Doch Daniel Pluta und seine sieben Kollegen sind gleichermaßen erfahren im Umgang mit Freud und Leid und dem, was sie sich selbst an psychischer Belastung zumuten können. Und sie wissen zudem genau, wann ein Patient eine Massage, etwas Musik oder einen Besuch braucht. Sie tun im Team alles dafür, damit es den zu pflegenden Menschen dadurch und auf andere Weise besser geht, sie sich wohlfühlen und Kraft schöpfen.
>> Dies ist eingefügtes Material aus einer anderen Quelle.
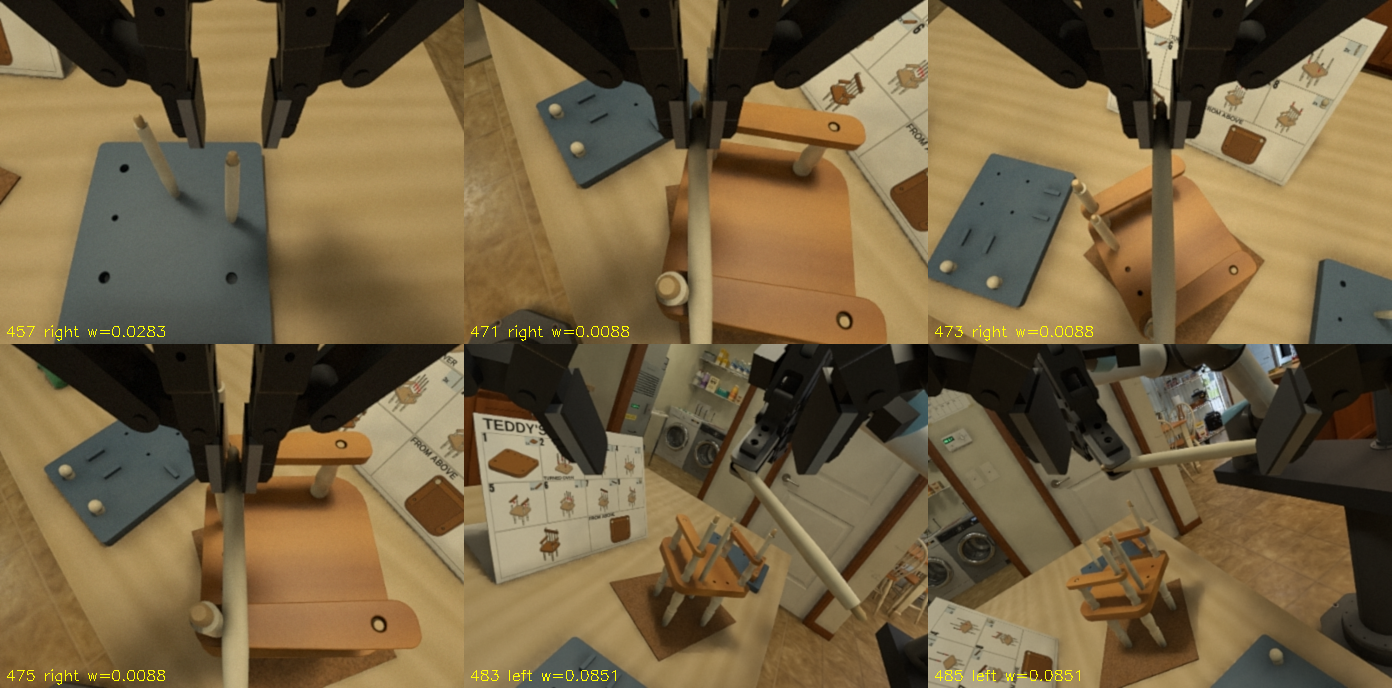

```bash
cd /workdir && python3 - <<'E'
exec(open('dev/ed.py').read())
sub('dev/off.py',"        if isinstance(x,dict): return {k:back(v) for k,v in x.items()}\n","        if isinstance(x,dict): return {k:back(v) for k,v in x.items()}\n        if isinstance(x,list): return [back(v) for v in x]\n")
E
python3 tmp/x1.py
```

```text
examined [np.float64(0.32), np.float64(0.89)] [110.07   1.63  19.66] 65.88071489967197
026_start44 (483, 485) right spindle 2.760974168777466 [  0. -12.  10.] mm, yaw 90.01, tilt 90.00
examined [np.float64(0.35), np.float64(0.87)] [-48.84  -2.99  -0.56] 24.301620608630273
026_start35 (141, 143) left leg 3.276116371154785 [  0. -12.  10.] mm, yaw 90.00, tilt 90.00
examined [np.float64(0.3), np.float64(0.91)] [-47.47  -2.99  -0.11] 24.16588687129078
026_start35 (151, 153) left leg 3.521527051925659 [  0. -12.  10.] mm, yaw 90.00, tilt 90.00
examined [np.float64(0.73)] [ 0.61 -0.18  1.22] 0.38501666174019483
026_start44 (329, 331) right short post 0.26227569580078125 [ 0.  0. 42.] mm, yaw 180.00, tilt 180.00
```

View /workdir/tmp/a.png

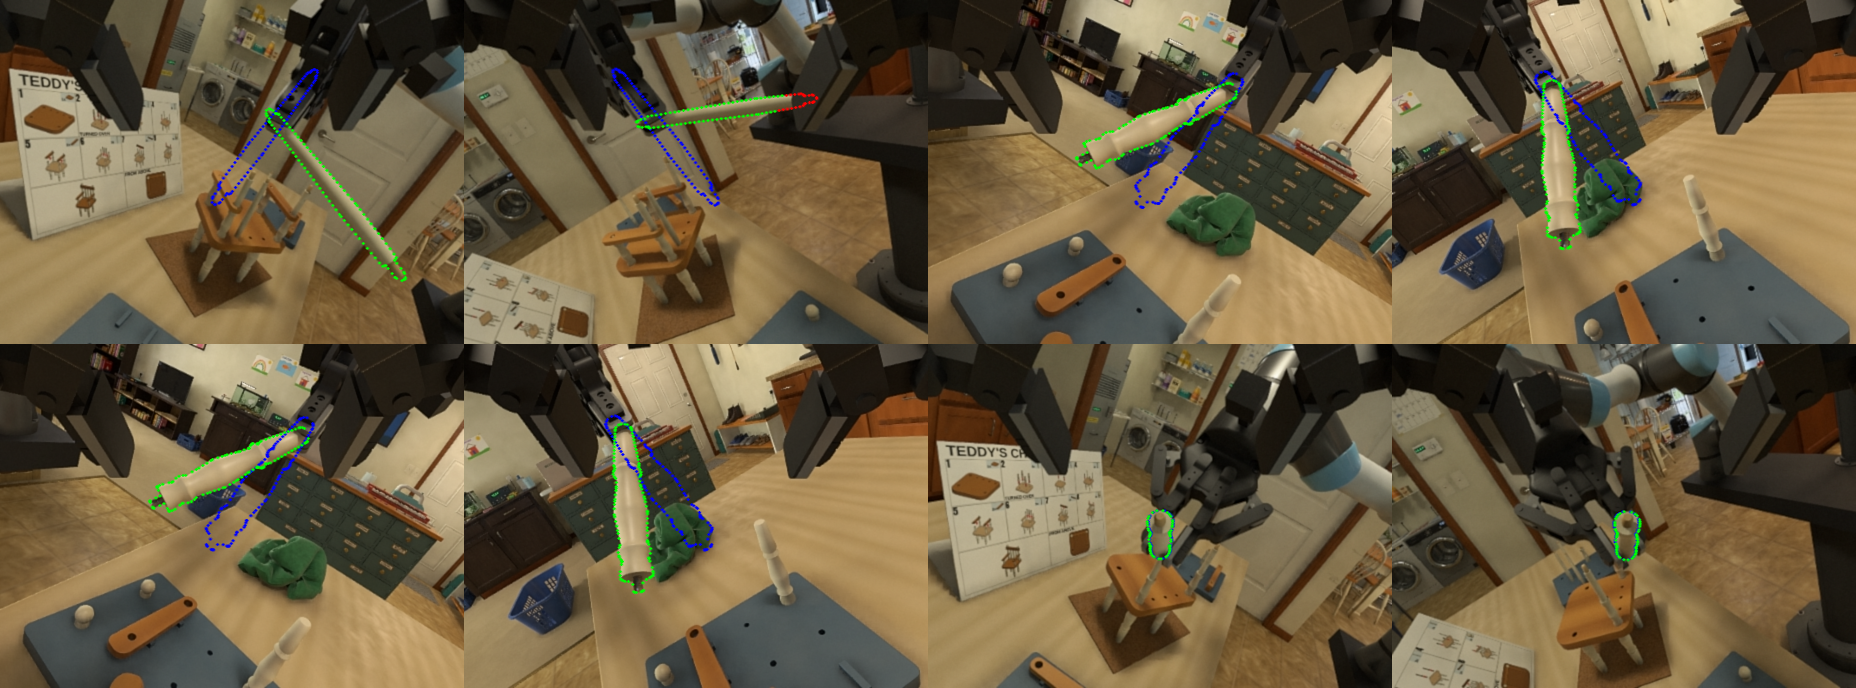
Doch der Job auf einer Station, wo Mitarbeiter letztlich mehr mit Tod und Trauer zu tun haben als in anderen Krankenhausbereichen, fordert: mental und, durch den Schichtdienst, ebenso zeitlich. Für frühere Hobbys hat der junge Stationsleiter und einstige Kampfsportler daher schon lange viel weniger Zeit, weshalb er Boxen und Thai-Boxen bereits aufgab. Die Zeit widmet er nun lieber seiner Familie. „Besonders freue ich mich darauf, in diesem Sommer einen Teil der Elternzeit mit meinem Sohn verbringen zu können. Ich will ihn aufwachsen sehen, bei seinen ersten Schritten und Worten dabei sein“, begründet der Vater die Inanspruchnahme der gesetzlich möglichen Auszeit trotz seiner verantwortungsvollen Leitungstätigkeit.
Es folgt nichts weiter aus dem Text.